Nairobi – Three people died following an aerial bombing by the north on a village in South Sudan, an official said Friday, as tensions between the two regions continued to escalate days before the south's independence in July.

Col. Philip Aguer said the north used Antonov bombers and MiG jets to bomb the fishing village of Jau in Unity State on Thursday.
 
Aguer said the bombing is part of wider attempts by the northern government to occupy border territories in the south ahead of South Sudan's independence on 9 July. The south voted in January to secede from the north.
 
Aguer said the north wants to annex the oil-rich areas in the south. The current north-south tensions in border regions threaten to unravel a 2005 peace deal that ended two decades of war that killed more than 2 million people.
 
Meanwhile, the United Nations and aid agencies reported Friday that up to 146,000 people had fled their homes after fighting in disputed border regions between the North and South Sudan
 
The UN aid coordination office said some 30-40,000 people have fled Kadugli, the capital of South Kordofan state in the north, where the north's Sudan Armed Forces clashed with elements of the south's Sudan People's Liberation Army on Thursday.
 
The fighting included aerial bombardments by the SAF, said UN spokeswoman Elisabeth Byrs.
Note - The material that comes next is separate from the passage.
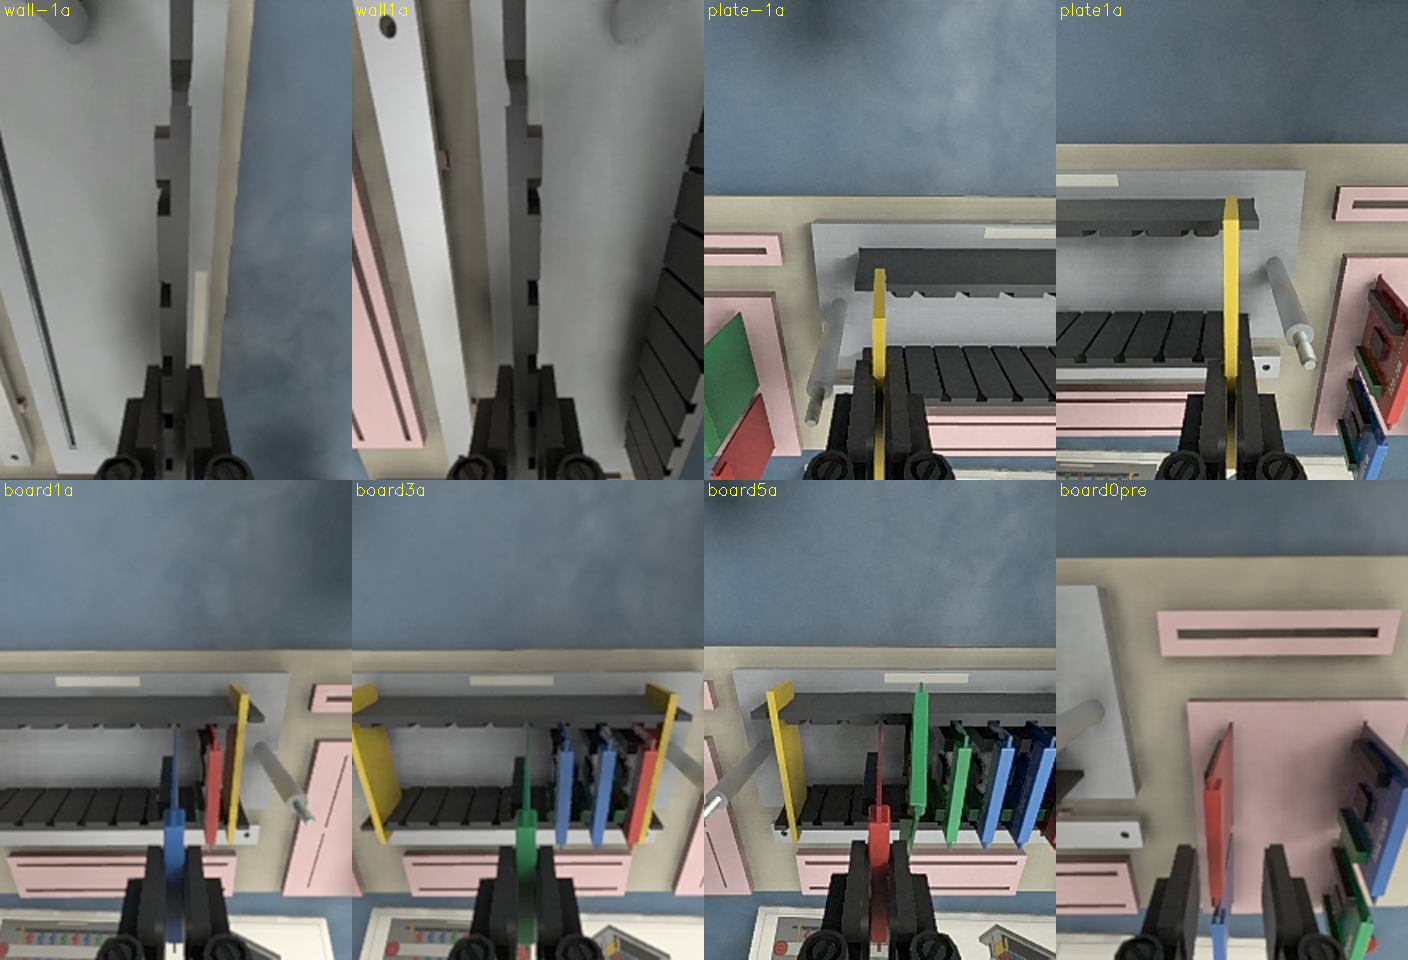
Aid agency offices in Kadugli have been looted and most local and international aid staff have fled the area, she said.
 
Meanwhile, the International Organization for Migration says a further 106,000 people are displaced around the disputed border region of Abyei, to the southwest of Kadugli.
 
Humanitarian agencies working in the region warned that delivering aid will become significantly harder once the rainy season starts, as many roads and airstrips will become unusable.